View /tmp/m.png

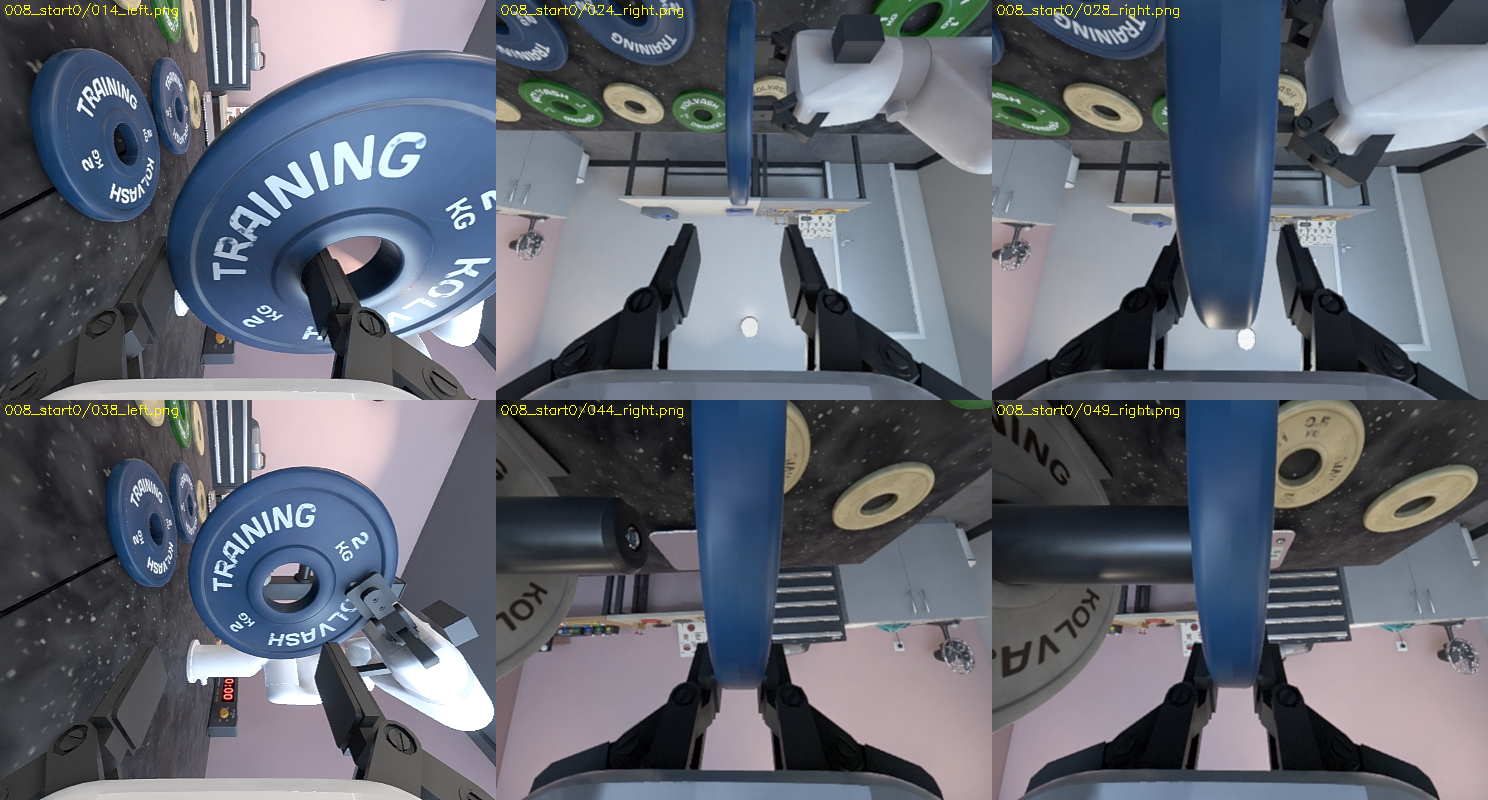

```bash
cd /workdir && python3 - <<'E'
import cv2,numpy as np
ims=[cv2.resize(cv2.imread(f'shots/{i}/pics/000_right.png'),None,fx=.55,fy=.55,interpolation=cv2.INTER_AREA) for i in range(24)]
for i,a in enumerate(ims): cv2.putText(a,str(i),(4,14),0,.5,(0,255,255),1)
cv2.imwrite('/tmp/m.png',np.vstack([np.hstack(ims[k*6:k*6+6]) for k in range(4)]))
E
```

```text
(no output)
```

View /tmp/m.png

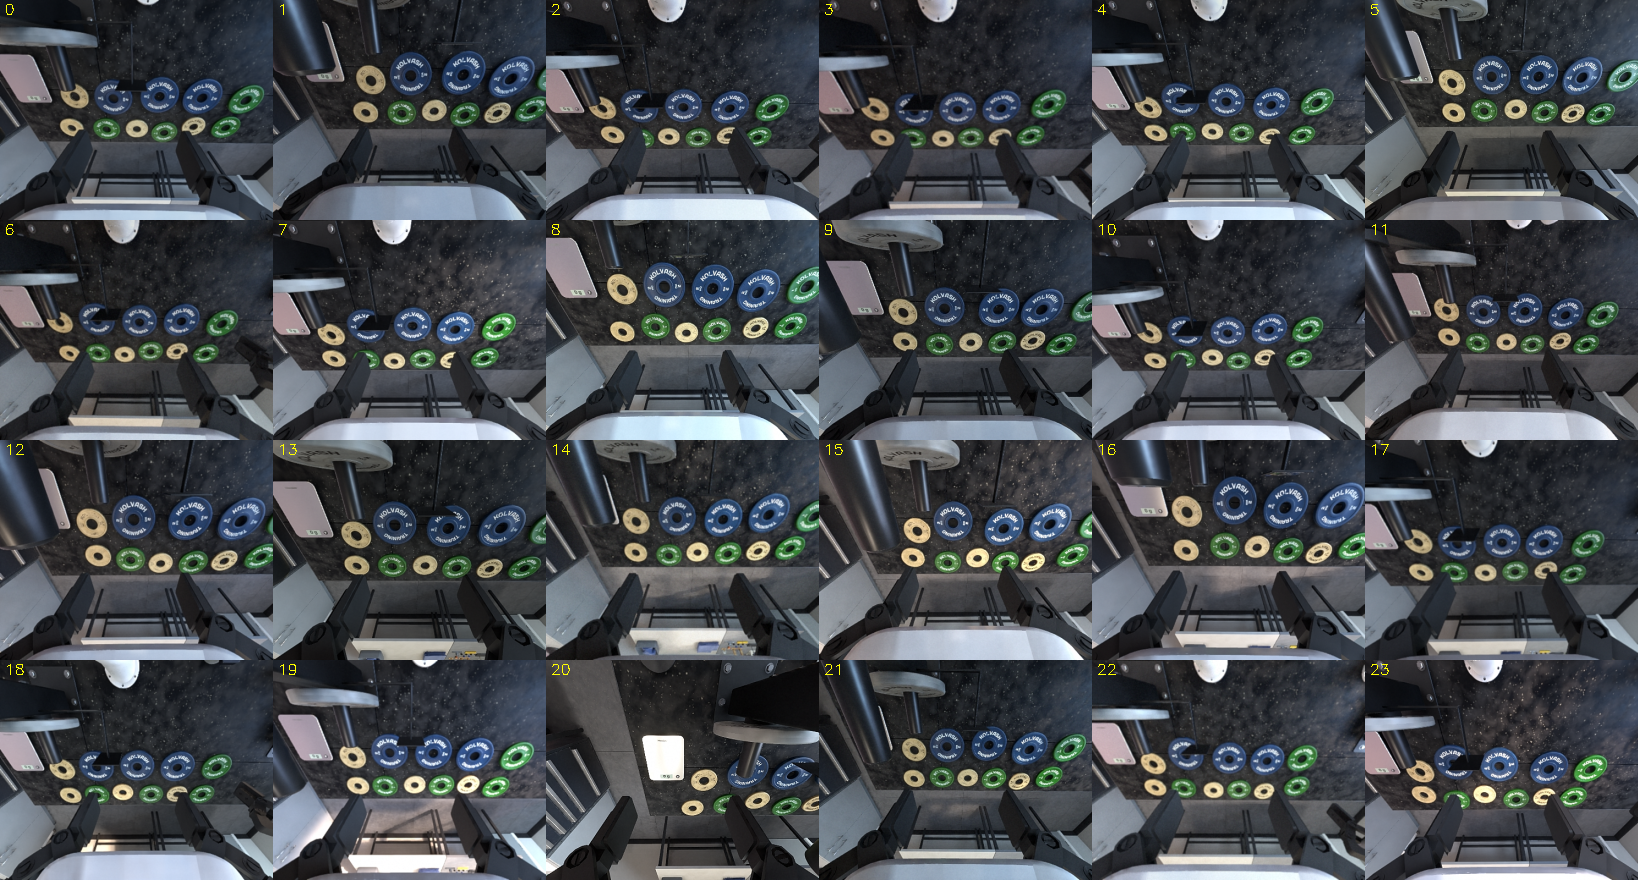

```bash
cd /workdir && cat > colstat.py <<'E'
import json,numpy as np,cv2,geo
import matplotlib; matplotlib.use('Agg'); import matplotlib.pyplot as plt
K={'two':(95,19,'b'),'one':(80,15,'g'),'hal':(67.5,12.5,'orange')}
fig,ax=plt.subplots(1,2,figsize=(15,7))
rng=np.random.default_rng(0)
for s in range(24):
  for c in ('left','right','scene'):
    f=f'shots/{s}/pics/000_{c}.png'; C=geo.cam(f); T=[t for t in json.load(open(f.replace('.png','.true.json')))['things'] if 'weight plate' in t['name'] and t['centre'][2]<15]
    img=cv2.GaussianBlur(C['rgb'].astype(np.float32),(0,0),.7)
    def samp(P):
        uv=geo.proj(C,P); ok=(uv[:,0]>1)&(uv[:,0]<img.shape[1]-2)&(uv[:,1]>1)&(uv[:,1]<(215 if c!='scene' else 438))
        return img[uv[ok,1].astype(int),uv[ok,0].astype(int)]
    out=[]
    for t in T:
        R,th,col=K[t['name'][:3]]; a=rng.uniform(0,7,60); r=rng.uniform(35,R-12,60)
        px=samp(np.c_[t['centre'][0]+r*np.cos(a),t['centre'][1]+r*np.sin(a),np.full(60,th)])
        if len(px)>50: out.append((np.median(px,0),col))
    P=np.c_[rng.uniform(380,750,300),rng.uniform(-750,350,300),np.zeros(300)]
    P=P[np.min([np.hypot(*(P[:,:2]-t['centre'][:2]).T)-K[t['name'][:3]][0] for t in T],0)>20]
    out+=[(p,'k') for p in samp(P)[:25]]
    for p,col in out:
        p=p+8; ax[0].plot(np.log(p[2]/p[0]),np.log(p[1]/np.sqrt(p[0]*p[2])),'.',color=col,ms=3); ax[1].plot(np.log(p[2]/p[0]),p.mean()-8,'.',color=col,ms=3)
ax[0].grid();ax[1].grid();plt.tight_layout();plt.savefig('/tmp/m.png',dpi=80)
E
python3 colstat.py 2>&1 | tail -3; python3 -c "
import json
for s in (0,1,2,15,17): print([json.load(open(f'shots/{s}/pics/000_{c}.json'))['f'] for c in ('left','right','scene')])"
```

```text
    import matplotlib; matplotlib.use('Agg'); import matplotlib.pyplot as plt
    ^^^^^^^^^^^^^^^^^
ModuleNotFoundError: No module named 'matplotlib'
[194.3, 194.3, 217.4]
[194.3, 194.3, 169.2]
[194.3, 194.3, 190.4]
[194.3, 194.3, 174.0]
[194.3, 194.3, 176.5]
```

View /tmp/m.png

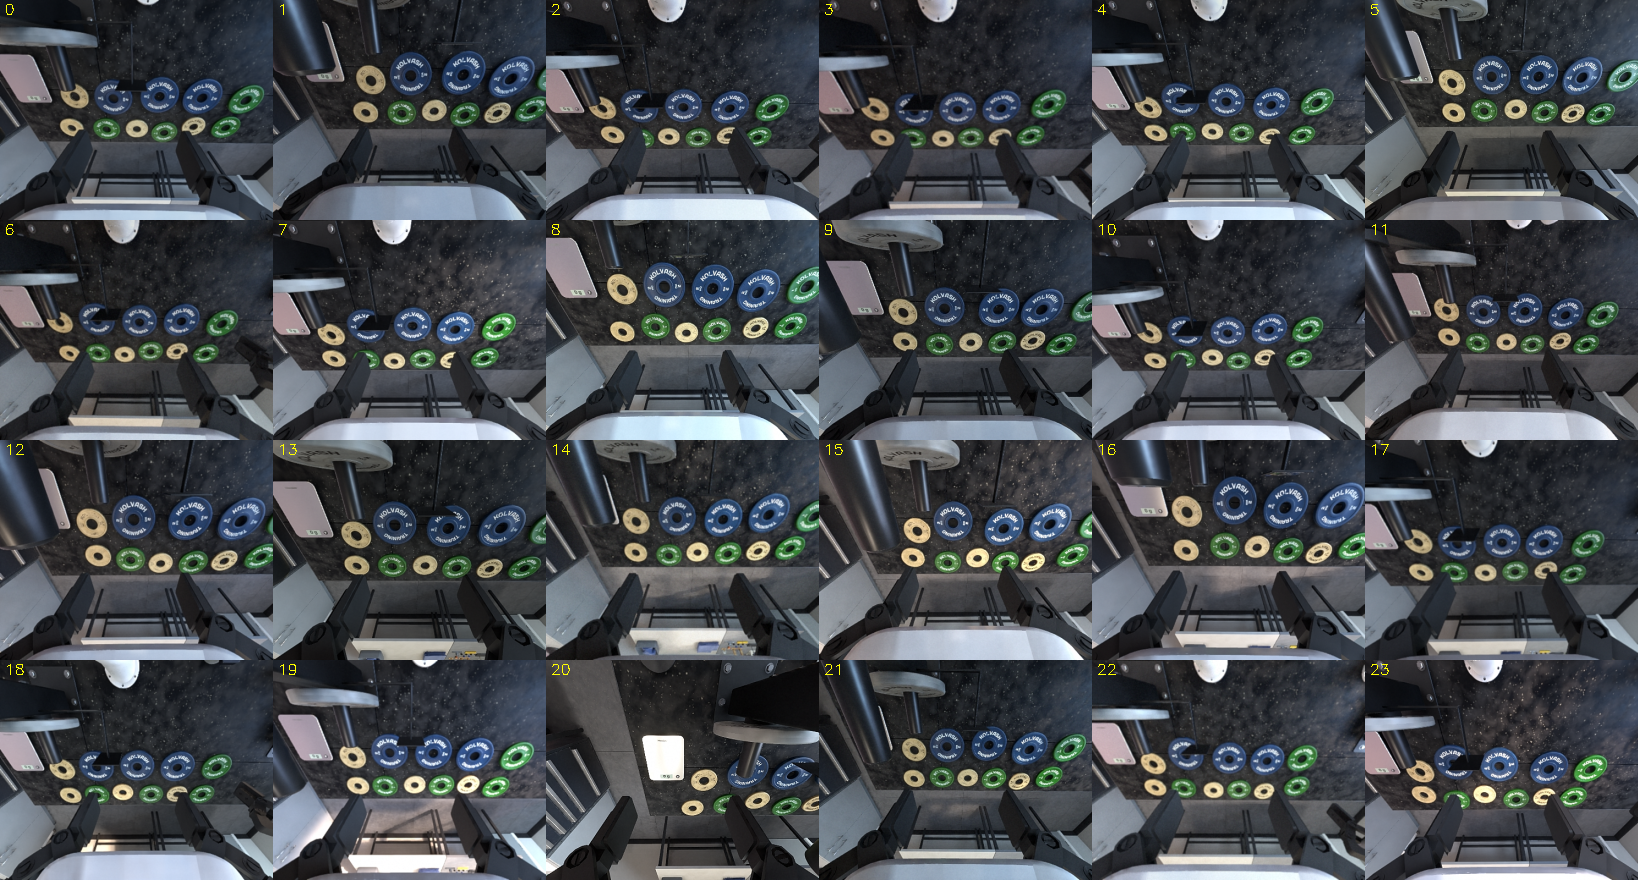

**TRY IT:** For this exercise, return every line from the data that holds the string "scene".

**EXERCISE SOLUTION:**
  for c in ('left','right','scene'):
        uv=geo.proj(C,P); ok=(uv[:,0]>1)&(uv[:,0]<img.shape[1]-2)&(uv[:,1]>1)&(uv[:,1]<(215 if c!='scene' else 438))
for s in (0,1,2,15,17): print([json.load(open(f'shots/{s}/pics/000_{c}.json'))['f'] for c in ('left','right','scene')])"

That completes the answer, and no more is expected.